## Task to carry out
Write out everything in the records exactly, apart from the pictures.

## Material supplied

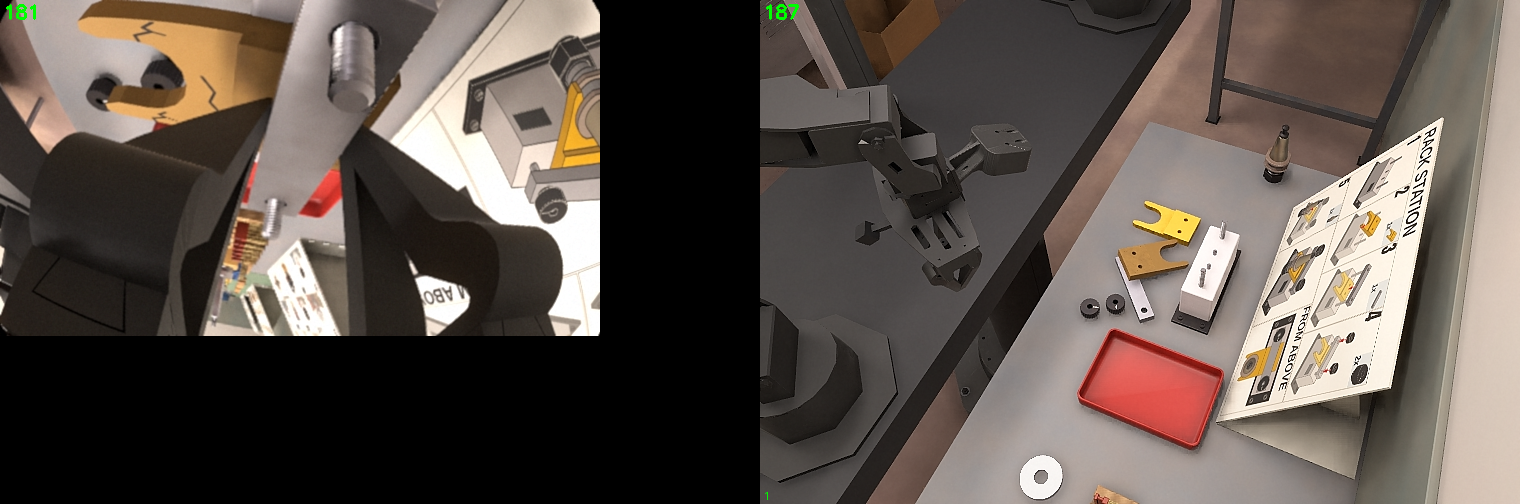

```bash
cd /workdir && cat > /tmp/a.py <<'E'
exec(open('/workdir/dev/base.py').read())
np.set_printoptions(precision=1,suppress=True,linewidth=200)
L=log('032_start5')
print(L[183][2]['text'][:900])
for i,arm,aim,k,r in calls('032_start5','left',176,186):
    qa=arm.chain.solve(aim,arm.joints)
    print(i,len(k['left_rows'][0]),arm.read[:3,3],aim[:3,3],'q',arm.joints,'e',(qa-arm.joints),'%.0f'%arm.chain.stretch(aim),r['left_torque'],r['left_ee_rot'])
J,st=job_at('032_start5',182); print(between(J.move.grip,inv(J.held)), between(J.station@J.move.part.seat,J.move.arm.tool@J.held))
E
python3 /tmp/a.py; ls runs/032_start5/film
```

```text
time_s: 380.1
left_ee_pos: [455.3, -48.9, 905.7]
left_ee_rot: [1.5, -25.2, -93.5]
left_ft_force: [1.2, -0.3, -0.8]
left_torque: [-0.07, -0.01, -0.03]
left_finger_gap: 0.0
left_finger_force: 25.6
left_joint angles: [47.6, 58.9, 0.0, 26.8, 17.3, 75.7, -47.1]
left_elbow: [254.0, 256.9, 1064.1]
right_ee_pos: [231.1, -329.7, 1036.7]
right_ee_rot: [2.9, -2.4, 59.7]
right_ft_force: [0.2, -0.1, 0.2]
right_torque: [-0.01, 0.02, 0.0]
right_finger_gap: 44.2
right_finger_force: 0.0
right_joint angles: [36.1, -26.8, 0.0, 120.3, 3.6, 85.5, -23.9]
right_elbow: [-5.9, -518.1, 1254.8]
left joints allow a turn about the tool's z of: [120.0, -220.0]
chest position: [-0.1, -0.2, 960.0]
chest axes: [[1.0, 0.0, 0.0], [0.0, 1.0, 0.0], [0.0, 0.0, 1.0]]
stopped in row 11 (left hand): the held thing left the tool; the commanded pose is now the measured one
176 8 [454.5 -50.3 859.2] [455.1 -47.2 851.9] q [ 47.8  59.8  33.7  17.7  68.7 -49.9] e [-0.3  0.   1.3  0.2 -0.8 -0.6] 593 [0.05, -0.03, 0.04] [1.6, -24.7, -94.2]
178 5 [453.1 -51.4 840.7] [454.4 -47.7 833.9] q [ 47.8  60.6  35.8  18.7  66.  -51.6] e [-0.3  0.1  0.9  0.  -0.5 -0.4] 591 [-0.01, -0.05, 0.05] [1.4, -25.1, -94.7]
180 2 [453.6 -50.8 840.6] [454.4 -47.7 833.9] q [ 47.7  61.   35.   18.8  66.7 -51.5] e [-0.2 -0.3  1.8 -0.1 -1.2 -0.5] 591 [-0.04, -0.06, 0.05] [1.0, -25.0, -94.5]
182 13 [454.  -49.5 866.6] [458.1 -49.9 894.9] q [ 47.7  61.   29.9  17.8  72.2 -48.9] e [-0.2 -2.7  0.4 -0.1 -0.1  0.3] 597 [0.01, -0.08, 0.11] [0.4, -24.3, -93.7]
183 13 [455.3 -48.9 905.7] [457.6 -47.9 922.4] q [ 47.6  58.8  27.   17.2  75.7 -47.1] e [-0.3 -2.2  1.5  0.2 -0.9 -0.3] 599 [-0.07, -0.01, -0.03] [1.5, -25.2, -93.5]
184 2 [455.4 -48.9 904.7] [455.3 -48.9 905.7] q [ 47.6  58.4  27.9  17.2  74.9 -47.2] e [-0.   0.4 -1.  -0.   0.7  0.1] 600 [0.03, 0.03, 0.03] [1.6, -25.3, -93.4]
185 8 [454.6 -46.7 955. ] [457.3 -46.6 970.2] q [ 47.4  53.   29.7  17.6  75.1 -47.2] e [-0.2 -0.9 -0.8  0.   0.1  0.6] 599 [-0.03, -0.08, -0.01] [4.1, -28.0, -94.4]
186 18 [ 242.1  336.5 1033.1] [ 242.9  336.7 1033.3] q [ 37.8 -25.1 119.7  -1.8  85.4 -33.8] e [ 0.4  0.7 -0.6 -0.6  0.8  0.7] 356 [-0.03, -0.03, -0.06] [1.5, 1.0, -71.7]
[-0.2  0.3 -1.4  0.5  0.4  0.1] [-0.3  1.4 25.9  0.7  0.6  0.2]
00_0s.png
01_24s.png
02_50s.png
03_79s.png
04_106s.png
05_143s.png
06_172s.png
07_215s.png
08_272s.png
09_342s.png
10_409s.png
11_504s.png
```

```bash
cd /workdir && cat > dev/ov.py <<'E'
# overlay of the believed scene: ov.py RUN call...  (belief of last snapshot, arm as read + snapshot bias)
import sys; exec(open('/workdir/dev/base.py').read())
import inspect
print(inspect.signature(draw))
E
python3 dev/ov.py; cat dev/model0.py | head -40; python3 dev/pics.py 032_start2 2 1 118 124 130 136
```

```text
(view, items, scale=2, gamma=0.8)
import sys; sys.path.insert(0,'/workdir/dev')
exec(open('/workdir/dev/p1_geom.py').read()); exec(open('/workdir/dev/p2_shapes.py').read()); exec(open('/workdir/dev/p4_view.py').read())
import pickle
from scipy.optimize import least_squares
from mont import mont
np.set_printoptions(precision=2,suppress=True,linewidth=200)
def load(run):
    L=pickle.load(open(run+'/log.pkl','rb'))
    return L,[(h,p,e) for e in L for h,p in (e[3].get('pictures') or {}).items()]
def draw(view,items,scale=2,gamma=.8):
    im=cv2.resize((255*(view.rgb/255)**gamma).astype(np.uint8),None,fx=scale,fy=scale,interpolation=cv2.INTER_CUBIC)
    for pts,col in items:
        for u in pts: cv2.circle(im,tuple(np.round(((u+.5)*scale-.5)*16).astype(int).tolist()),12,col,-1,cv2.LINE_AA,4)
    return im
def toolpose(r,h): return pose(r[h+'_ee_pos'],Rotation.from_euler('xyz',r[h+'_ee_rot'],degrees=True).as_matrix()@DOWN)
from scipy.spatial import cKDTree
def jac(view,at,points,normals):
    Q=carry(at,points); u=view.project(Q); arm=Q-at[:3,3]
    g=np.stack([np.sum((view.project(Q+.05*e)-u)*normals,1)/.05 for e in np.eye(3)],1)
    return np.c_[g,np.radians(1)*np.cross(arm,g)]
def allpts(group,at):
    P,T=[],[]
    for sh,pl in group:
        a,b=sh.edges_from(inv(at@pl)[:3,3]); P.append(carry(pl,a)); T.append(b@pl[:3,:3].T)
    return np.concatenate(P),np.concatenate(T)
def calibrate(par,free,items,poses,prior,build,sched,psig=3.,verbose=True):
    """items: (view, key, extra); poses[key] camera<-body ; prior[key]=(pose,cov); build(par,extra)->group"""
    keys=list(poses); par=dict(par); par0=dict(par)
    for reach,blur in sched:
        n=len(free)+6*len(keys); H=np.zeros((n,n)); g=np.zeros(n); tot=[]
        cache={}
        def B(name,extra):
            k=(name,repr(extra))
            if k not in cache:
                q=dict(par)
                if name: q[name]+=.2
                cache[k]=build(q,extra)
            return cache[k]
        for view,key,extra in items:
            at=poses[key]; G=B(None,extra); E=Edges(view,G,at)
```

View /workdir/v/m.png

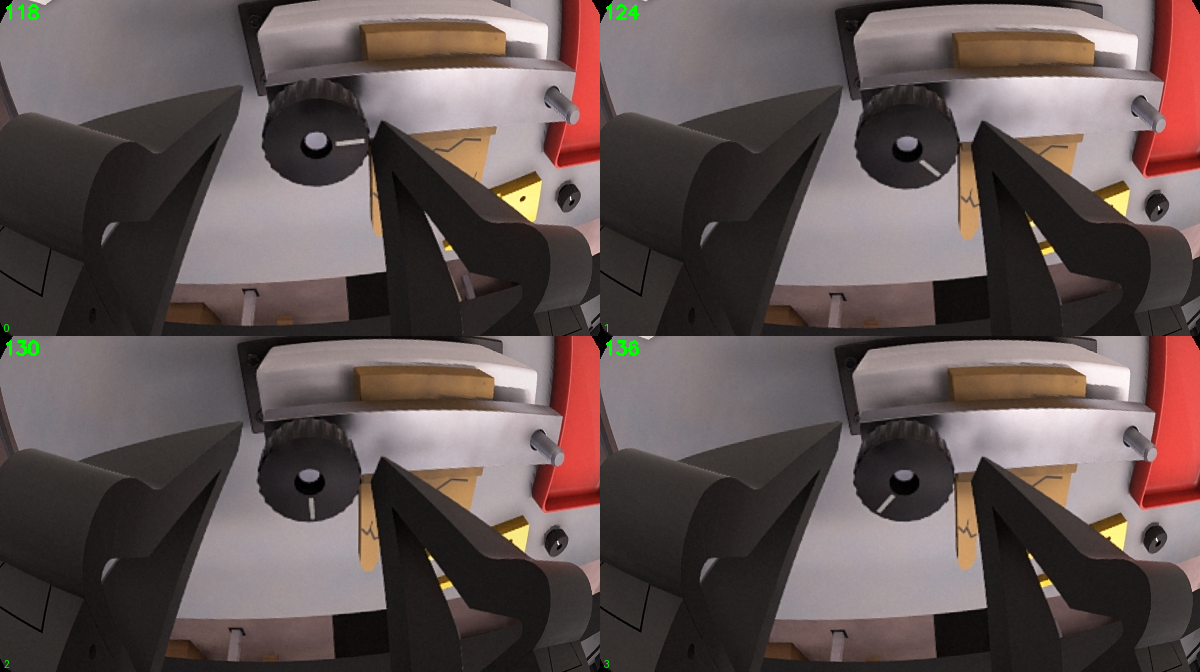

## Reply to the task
```bash
cd /workdir && cat > /tmp/a.py <<'E'
exec(open('/workdir/dev/base.py').read())
np.set_printoptions(precision=1,suppress=True,linewidth=200)
L=log('032_start5')
print(L[183][2]['text'][:900])
for i,arm,aim,k,r in calls('032_start5','left',176,186):
    qa=arm.chain.solve(aim,arm.joints)
    print(i,len(k['left_rows'][0]),arm.read[:3,3],aim[:3,3],'q',arm.joints,'e',(qa-arm.joints),'%.0f'%arm.chain.stretch(aim),r['left_torque'],r['left_ee_rot'])
J,st=job_at('032_start5',182); print(between(J.move.grip,inv(J.held)), between(J.station@J.move.part.seat,J.move.arm.tool@J.held))
E
python3 /tmp/a.py; ls runs/032_start5/film
```

```text
time_s: 380.1
left_ee_pos: [455.3, -48.9, 905.7]
left_ee_rot: [1.5, -25.2, -93.5]
left_ft_force: [1.2, -0.3, -0.8]
left_torque: [-0.07, -0.01, -0.03]
left_finger_gap: 0.0
left_finger_force: 25.6
left_joint angles: [47.6, 58.9, 0.0, 26.8, 17.3, 75.7, -47.1]
left_elbow: [254.0, 256.9, 1064.1]
right_ee_pos: [231.1, -329.7, 1036.7]
right_ee_rot: [2.9, -2.4, 59.7]
right_ft_force: [0.2, -0.1, 0.2]
right_torque: [-0.01, 0.02, 0.0]
right_finger_gap: 44.2
right_finger_force: 0.0
right_joint angles: [36.1, -26.8, 0.0, 120.3, 3.6, 85.5, -23.9]
right_elbow: [-5.9, -518.1, 1254.8]
left joints allow a turn about the tool's z of: [120.0, -220.0]
chest position: [-0.1, -0.2, 960.0]
chest axes: [[1.0, 0.0, 0.0], [0.0, 1.0, 0.0], [0.0, 0.0, 1.0]]
stopped in row 11 (left hand): the held thing left the tool; the commanded pose is now the measured one
176 8 [454.5 -50.3 859.2] [455.1 -47.2 851.9] q [ 47.8  59.8  33.7  17.7  68.7 -49.9] e [-0.3  0.   1.3  0.2 -0.8 -0.6] 593 [0.05, -0.03, 0.04] [1.6, -24.7, -94.2]
178 5 [453.1 -51.4 840.7] [454.4 -47.7 833.9] q [ 47.8  60.6  35.8  18.7  66.  -51.6] e [-0.3  0.1  0.9  0.  -0.5 -0.4] 591 [-0.01, -0.05, 0.05] [1.4, -25.1, -94.7]
180 2 [453.6 -50.8 840.6] [454.4 -47.7 833.9] q [ 47.7  61.   35.   18.8  66.7 -51.5] e [-0.2 -0.3  1.8 -0.1 -1.2 -0.5] 591 [-0.04, -0.06, 0.05] [1.0, -25.0, -94.5]
182 13 [454.  -49.5 866.6] [458.1 -49.9 894.9] q [ 47.7  61.   29.9  17.8  72.2 -48.9] e [-0.2 -2.7  0.4 -0.1 -0.1  0.3] 597 [0.01, -0.08, 0.11] [0.4, -24.3, -93.7]
183 13 [455.3 -48.9 905.7] [457.6 -47.9 922.4] q [ 47.6  58.8  27.   17.2  75.7 -47.1] e [-0.3 -2.2  1.5  0.2 -0.9 -0.3] 599 [-0.07, -0.01, -0.03] [1.5, -25.2, -93.5]
184 2 [455.4 -48.9 904.7] [455.3 -48.9 905.7] q [ 47.6  58.4  27.9  17.2  74.9 -47.2] e [-0.   0.4 -1.  -0.   0.7  0.1] 600 [0.03, 0.03, 0.03] [1.6, -25.3, -93.4]
185 8 [454.6 -46.7 955. ] [457.3 -46.6 970.2] q [ 47.4  53.   29.7  17.6  75.1 -47.2] e [-0.2 -0.9 -0.8  0.   0.1  0.6] 599 [-0.03, -0.08, -0.01] [4.1, -28.0, -94.4]
186 18 [ 242.1  336.5 1033.1] [ 242.9  336.7 1033.3] q [ 37.8 -25.1 119.7  -1.8  85.4 -33.8] e [ 0.4  0.7 -0.6 -0.6  0.8  0.7] 356 [-0.03, -0.03, -0.06] [1.5, 1.0, -71.7]
[-0.2  0.3 -1.4  0.5  0.4  0.1] [-0.3  1.4 25.9  0.7  0.6  0.2]
00_0s.png
01_24s.png
02_50s.png
03_79s.png
04_106s.png
05_143s.png
06_172s.png
07_215s.png
08_272s.png
09_342s.png
10_409s.png
11_504s.png
```

```bash
cd /workdir && cat > dev/ov.py <<'E'
# overlay of the believed scene: ov.py RUN call...  (belief of last snapshot, arm as read + snapshot bias)
import sys; exec(open('/workdir/dev/base.py').read())
import inspect
print(inspect.signature(draw))
E
python3 dev/ov.py; cat dev/model0.py | head -40; python3 dev/pics.py 032_start2 2 1 118 124 130 136
```

```text
(view, items, scale=2, gamma=0.8)
import sys; sys.path.insert(0,'/workdir/dev')
exec(open('/workdir/dev/p1_geom.py').read()); exec(open('/workdir/dev/p2_shapes.py').read()); exec(open('/workdir/dev/p4_view.py').read())
import pickle
from scipy.optimize import least_squares
from mont import mont
np.set_printoptions(precision=2,suppress=True,linewidth=200)
def load(run):
    L=pickle.load(open(run+'/log.pkl','rb'))
    return L,[(h,p,e) for e in L for h,p in (e[3].get('pictures') or {}).items()]
def draw(view,items,scale=2,gamma=.8):
    im=cv2.resize((255*(view.rgb/255)**gamma).astype(np.uint8),None,fx=scale,fy=scale,interpolation=cv2.INTER_CUBIC)
    for pts,col in items:
        for u in pts: cv2.circle(im,tuple(np.round(((u+.5)*scale-.5)*16).astype(int).tolist()),12,col,-1,cv2.LINE_AA,4)
    return im
def toolpose(r,h): return pose(r[h+'_ee_pos'],Rotation.from_euler('xyz',r[h+'_ee_rot'],degrees=True).as_matrix()@DOWN)
from scipy.spatial import cKDTree
def jac(view,at,points,normals):
    Q=carry(at,points); u=view.project(Q); arm=Q-at[:3,3]
    g=np.stack([np.sum((view.project(Q+.05*e)-u)*normals,1)/.05 for e in np.eye(3)],1)
    return np.c_[g,np.radians(1)*np.cross(arm,g)]
def allpts(group,at):
    P,T=[],[]
    for sh,pl in group:
        a,b=sh.edges_from(inv(at@pl)[:3,3]); P.append(carry(pl,a)); T.append(b@pl[:3,:3].T)
    return np.concatenate(P),np.concatenate(T)
def calibrate(par,free,items,poses,prior,build,sched,psig=3.,verbose=True):
    """items: (view, key, extra); poses[key] camera<-body ; prior[key]=(pose,cov); build(par,extra)->group"""
    keys=list(poses); par=dict(par); par0=dict(par)
    for reach,blur in sched:
        n=len(free)+6*len(keys); H=np.zeros((n,n)); g=np.zeros(n); tot=[]
        cache={}
        def B(name,extra):
            k=(name,repr(extra))
            if k not in cache:
                q=dict(par)
                if name: q[name]+=.2
                cache[k]=build(q,extra)
            return cache[k]
        for view,key,extra in items:
            at=poses[key]; G=B(None,extra); E=Edges(view,G,at)
```

View /workdir/v/m.png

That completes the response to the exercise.